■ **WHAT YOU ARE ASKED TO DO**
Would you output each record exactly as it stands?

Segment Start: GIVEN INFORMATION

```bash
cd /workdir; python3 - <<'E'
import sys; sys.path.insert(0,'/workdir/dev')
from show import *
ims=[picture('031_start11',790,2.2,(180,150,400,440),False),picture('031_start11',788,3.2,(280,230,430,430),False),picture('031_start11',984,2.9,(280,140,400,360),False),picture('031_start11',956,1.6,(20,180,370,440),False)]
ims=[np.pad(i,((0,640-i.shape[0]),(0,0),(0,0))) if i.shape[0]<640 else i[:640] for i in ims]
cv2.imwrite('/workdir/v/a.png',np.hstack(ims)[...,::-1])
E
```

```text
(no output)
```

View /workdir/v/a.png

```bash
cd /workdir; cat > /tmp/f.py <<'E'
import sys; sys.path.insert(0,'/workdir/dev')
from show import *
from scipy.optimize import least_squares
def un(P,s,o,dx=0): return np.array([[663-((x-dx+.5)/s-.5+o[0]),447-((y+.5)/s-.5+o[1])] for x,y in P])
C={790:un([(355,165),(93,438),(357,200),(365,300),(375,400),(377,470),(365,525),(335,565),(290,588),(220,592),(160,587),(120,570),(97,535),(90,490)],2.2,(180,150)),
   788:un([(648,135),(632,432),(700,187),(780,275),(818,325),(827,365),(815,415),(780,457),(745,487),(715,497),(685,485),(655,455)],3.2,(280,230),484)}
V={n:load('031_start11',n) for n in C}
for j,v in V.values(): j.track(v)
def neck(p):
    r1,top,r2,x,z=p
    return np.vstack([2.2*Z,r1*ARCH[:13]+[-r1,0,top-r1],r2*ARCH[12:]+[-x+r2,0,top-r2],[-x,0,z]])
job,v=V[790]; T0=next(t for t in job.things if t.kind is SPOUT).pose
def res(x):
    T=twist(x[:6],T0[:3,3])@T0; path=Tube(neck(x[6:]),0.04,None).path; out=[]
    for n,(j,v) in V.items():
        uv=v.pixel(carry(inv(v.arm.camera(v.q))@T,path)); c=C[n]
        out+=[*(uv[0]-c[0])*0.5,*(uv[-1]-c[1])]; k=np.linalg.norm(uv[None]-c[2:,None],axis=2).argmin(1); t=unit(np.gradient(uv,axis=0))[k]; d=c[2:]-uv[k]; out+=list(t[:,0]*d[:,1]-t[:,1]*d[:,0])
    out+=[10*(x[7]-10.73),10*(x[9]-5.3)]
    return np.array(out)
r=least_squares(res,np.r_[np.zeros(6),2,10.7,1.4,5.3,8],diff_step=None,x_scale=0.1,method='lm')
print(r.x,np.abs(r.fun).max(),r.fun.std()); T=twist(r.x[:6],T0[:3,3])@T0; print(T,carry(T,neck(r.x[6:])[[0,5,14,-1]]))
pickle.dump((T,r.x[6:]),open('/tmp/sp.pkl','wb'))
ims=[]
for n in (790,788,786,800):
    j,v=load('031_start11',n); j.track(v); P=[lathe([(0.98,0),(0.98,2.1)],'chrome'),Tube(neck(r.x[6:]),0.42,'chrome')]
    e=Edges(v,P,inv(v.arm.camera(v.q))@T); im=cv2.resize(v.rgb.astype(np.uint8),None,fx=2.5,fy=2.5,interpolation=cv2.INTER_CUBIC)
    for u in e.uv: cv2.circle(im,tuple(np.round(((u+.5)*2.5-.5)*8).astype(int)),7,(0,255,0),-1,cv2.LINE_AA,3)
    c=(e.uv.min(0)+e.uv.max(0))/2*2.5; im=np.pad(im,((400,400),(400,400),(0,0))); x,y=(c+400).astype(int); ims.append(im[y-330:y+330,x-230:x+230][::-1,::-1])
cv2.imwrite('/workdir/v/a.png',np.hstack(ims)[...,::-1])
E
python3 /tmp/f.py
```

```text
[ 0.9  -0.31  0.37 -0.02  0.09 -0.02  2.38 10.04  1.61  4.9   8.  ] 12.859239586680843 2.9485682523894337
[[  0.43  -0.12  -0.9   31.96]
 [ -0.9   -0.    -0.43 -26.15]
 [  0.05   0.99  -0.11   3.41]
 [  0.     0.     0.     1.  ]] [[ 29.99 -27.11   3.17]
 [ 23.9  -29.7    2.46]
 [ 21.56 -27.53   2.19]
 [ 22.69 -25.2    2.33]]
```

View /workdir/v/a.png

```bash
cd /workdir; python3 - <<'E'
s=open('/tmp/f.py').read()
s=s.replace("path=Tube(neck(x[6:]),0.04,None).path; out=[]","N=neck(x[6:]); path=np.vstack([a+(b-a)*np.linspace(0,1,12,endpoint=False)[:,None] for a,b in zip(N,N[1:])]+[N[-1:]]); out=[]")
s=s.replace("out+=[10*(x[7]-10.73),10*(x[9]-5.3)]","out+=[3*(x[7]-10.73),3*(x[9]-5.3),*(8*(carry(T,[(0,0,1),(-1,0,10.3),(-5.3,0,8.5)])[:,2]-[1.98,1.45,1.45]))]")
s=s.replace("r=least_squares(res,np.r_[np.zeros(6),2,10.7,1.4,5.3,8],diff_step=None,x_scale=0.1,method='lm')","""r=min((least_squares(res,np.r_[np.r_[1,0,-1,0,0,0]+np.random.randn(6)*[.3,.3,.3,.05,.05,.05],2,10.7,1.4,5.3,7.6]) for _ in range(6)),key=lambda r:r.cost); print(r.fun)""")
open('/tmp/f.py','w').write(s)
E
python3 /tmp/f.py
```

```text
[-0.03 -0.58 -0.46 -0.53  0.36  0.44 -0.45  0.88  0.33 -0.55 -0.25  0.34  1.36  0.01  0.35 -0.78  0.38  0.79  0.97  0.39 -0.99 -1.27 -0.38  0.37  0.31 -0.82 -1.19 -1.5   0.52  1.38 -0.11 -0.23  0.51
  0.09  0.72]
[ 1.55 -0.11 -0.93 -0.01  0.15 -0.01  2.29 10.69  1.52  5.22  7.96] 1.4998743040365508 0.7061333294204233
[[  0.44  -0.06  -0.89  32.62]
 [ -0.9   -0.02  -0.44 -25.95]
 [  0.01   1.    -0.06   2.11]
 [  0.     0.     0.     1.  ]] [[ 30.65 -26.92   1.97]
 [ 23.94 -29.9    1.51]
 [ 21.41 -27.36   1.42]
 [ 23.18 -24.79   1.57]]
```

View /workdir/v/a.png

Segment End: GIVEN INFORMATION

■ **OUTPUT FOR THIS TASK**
```bash
cd /workdir; python3 - <<'E'
import sys; sys.path.insert(0,'/workdir/dev')
from show import *
ims=[picture('031_start11',790,2.2,(180,150,400,440),False),picture('031_start11',788,3.2,(280,230,430,430),False),picture('031_start11',984,2.9,(280,140,400,360),False),picture('031_start11',956,1.6,(20,180,370,440),False)]
ims=[np.pad(i,((0,640-i.shape[0]),(0,0),(0,0))) if i.shape[0]<640 else i[:640] for i in ims]
cv2.imwrite('/workdir/v/a.png',np.hstack(ims)[...,::-1])
E
```

```text
(no output)
```

View /workdir/v/a.png

```bash
cd /workdir; cat > /tmp/f.py <<'E'
import sys; sys.path.insert(0,'/workdir/dev')
from show import *
from scipy.optimize import least_squares
def un(P,s,o,dx=0): return np.array([[663-((x-dx+.5)/s-.5+o[0]),447-((y+.5)/s-.5+o[1])] for x,y in P])
C={790:un([(355,165),(93,438),(357,200),(365,300),(375,400),(377,470),(365,525),(335,565),(290,588),(220,592),(160,587),(120,570),(97,535),(90,490)],2.2,(180,150)),
   788:un([(648,135),(632,432),(700,187),(780,275),(818,325),(827,365),(815,415),(780,457),(745,487),(715,497),(685,485),(655,455)],3.2,(280,230),484)}
V={n:load('031_start11',n) for n in C}
for j,v in V.values(): j.track(v)
def neck(p):
    r1,top,r2,x,z=p
    return np.vstack([2.2*Z,r1*ARCH[:13]+[-r1,0,top-r1],r2*ARCH[12:]+[-x+r2,0,top-r2],[-x,0,z]])
job,v=V[790]; T0=next(t for t in job.things if t.kind is SPOUT).pose
def res(x):
    T=twist(x[:6],T0[:3,3])@T0; path=Tube(neck(x[6:]),0.04,None).path; out=[]
    for n,(j,v) in V.items():
        uv=v.pixel(carry(inv(v.arm.camera(v.q))@T,path)); c=C[n]
        out+=[*(uv[0]-c[0])*0.5,*(uv[-1]-c[1])]; k=np.linalg.norm(uv[None]-c[2:,None],axis=2).argmin(1); t=unit(np.gradient(uv,axis=0))[k]; d=c[2:]-uv[k]; out+=list(t[:,0]*d[:,1]-t[:,1]*d[:,0])
    out+=[10*(x[7]-10.73),10*(x[9]-5.3)]
    return np.array(out)
r=least_squares(res,np.r_[np.zeros(6),2,10.7,1.4,5.3,8],diff_step=None,x_scale=0.1,method='lm')
print(r.x,np.abs(r.fun).max(),r.fun.std()); T=twist(r.x[:6],T0[:3,3])@T0; print(T,carry(T,neck(r.x[6:])[[0,5,14,-1]]))
pickle.dump((T,r.x[6:]),open('/tmp/sp.pkl','wb'))
ims=[]
for n in (790,788,786,800):
    j,v=load('031_start11',n); j.track(v); P=[lathe([(0.98,0),(0.98,2.1)],'chrome'),Tube(neck(r.x[6:]),0.42,'chrome')]
    e=Edges(v,P,inv(v.arm.camera(v.q))@T); im=cv2.resize(v.rgb.astype(np.uint8),None,fx=2.5,fy=2.5,interpolation=cv2.INTER_CUBIC)
    for u in e.uv: cv2.circle(im,tuple(np.round(((u+.5)*2.5-.5)*8).astype(int)),7,(0,255,0),-1,cv2.LINE_AA,3)
    c=(e.uv.min(0)+e.uv.max(0))/2*2.5; im=np.pad(im,((400,400),(400,400),(0,0))); x,y=(c+400).astype(int); ims.append(im[y-330:y+330,x-230:x+230][::-1,::-1])
cv2.imwrite('/workdir/v/a.png',np.hstack(ims)[...,::-1])
E
python3 /tmp/f.py
```

```text
[ 0.9  -0.31  0.37 -0.02  0.09 -0.02  2.38 10.04  1.61  4.9   8.  ] 12.859239586680843 2.9485682523894337
[[  0.43  -0.12  -0.9   31.96]
 [ -0.9   -0.    -0.43 -26.15]
 [  0.05   0.99  -0.11   3.41]
 [  0.     0.     0.     1.  ]] [[ 29.99 -27.11   3.17]
 [ 23.9  -29.7    2.46]
 [ 21.56 -27.53   2.19]
 [ 22.69 -25.2    2.33]]
```

View /workdir/v/a.png

```bash
cd /workdir; python3 - <<'E'
s=open('/tmp/f.py').read()
s=s.replace("path=Tube(neck(x[6:]),0.04,None).path; out=[]","N=neck(x[6:]); path=np.vstack([a+(b-a)*np.linspace(0,1,12,endpoint=False)[:,None] for a,b in zip(N,N[1:])]+[N[-1:]]); out=[]")
s=s.replace("out+=[10*(x[7]-10.73),10*(x[9]-5.3)]","out+=[3*(x[7]-10.73),3*(x[9]-5.3),*(8*(carry(T,[(0,0,1),(-1,0,10.3),(-5.3,0,8.5)])[:,2]-[1.98,1.45,1.45]))]")
s=s.replace("r=least_squares(res,np.r_[np.zeros(6),2,10.7,1.4,5.3,8],diff_step=None,x_scale=0.1,method='lm')","""r=min((least_squares(res,np.r_[np.r_[1,0,-1,0,0,0]+np.random.randn(6)*[.3,.3,.3,.05,.05,.05],2,10.7,1.4,5.3,7.6]) for _ in range(6)),key=lambda r:r.cost); print(r.fun)""")
open('/tmp/f.py','w').write(s)
E
python3 /tmp/f.py
```

```text
[-0.03 -0.58 -0.46 -0.53  0.36  0.44 -0.45  0.88  0.33 -0.55 -0.25  0.34  1.36  0.01  0.35 -0.78  0.38  0.79  0.97  0.39 -0.99 -1.27 -0.38  0.37  0.31 -0.82 -1.19 -1.5   0.52  1.38 -0.11 -0.23  0.51
  0.09  0.72]
[ 1.55 -0.11 -0.93 -0.01  0.15 -0.01  2.29 10.69  1.52  5.22  7.96] 1.4998743040365508 0.7061333294204233
[[  0.44  -0.06  -0.89  32.62]
 [ -0.9   -0.02  -0.44 -25.95]
 [  0.01   1.    -0.06   2.11]
 [  0.     0.     0.     1.  ]] [[ 30.65 -26.92   1.97]
 [ 23.94 -29.9    1.51]
 [ 21.41 -27.36   1.42]
 [ 23.18 -24.79   1.57]]
```

View /workdir/v/a.png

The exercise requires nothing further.